• Berita Terkini

    Senin, 12 September 2016

    Tak Pernah Kebanjiran, Petilasan Pangeran Anden Dipercaya Mengapung

    dok/saefur/ekspres
    KEBUMEN (kebumenekspres.com) - Warga Desa Jogomertan Kecamatan Petanahan sangat menghormati makam petilasan Pangeran Adipati Anden dan Pangeran Prawironegoro yang berada di wilayah tersebut. Selain karena sarat dengan nilai historis, tempat itu juga dianggap warga memiliki keistimewaan.

    Murhadi Suroso (85), warga setempat, mengisahkan Adipati Anden adalah seorang pangeran dari keraton Jogja yang melarikan diri ke Kecamatan Petanahan, Kebumen karena menentang kebijakan Pemerintah Penjajahan Belanda yang menarik pajak terlalu tinggi kepada rakyat.

    Bersama para pengikut setianya, Pangeran Anden mengobarkan perlawanan kepada Belanda di Kebumen.  Untuk melawan penjajah, Pangeran Anden bersama salah satu pengikut setianya, Pangeran Prawironegoro mendirikan sebuah wilayah kekuasaan di Kebumen. Namun, saat itu Belanda telah sebagian menguasai wilayah Kebumen Barat yaitu Gombong.

    Untuk mempertahankan diri dari gempuran Belanda, Pangeran Anden dan pengikutnya membuat 7 sumur sebagai pertahanan yang tersebar di sekitar wilayahnya.
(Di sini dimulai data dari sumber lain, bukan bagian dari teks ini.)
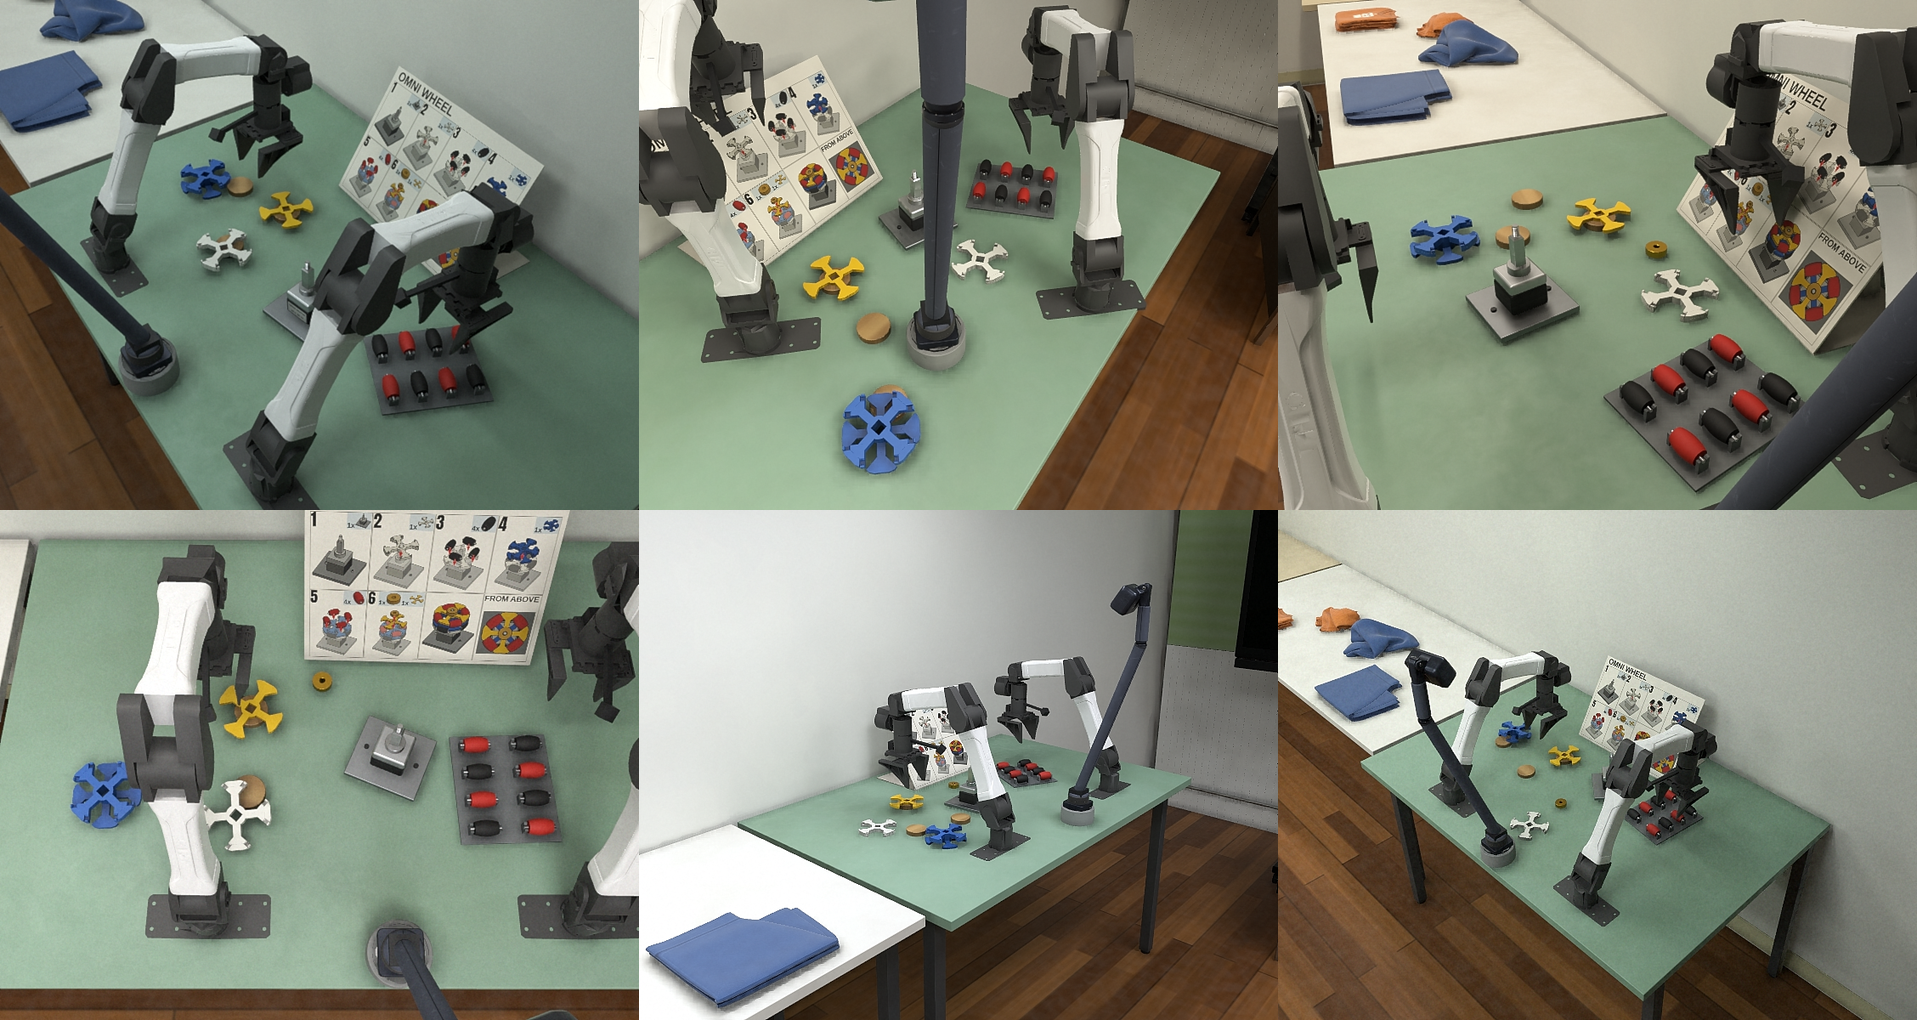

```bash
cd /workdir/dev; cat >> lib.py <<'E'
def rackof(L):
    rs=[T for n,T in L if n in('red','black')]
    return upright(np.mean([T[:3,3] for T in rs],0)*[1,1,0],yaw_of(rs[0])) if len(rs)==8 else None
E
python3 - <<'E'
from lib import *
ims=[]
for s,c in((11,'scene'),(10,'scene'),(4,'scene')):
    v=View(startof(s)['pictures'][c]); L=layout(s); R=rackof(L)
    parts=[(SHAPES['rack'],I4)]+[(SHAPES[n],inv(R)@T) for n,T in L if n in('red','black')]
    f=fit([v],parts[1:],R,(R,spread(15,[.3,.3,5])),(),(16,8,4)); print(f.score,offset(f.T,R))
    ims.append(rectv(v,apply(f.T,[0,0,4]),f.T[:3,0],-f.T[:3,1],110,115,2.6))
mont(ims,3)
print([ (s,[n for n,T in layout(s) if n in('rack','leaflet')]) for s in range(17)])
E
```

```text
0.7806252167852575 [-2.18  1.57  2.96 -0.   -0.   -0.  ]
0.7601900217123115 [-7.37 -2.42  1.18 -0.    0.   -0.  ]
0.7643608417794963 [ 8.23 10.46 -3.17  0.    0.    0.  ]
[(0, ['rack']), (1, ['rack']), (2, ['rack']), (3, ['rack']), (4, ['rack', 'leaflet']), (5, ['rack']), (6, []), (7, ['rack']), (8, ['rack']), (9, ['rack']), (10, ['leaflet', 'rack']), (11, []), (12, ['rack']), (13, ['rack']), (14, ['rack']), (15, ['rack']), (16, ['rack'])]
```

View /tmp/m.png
Namun, usaha Pangeran Anden belum terwujud hingga akhirnya meningal dunia.

    Hingga kemudian, perjuangnya diteruskan oleh Pengikut setianya Pangeran Prawironogoro. "Namun, belum mencapai kejayaannya, Pangeren Prawironegoropun meninggal dan dimakamkan di samping Pangeran Anden," tutur Murhadi Suroso yang mengaku masih keturunan Pangeran Anden itu, Kamis (8/9/2016).

    Murhadi Suroso mengisahkan, makam leluhurnya itu memiliki keistimewaan. Meski berada di areal persawahan yang kerap banjir saat hujan, makam itu tak pernah ikut kebanjiran. "Setiap turun hujan dan air menggenangi area persawahan, kedua makam tersebut tak pernah tenggelam mengapung layaknya sebuah perahu," ujarnya.

    Karimun salah satu kerabat dari Murhadi Suroso mengamini hal itu. Menurutnya, pernah ada warga yang kesurupan setelah mengambil plastik kresek di dekat makam. Plastik itu dipergunakan untuk membungkus telepon genggam lantaran saat itu hujan.  "Sesampainya di rumah, warga bernama Slamet itu kesurupan penunggu petilasan. Melalui Slamet, dia (penunggu petilasan) berpesan bahwa tempat itu harus dijaga dan dirawat," tutur Karimun.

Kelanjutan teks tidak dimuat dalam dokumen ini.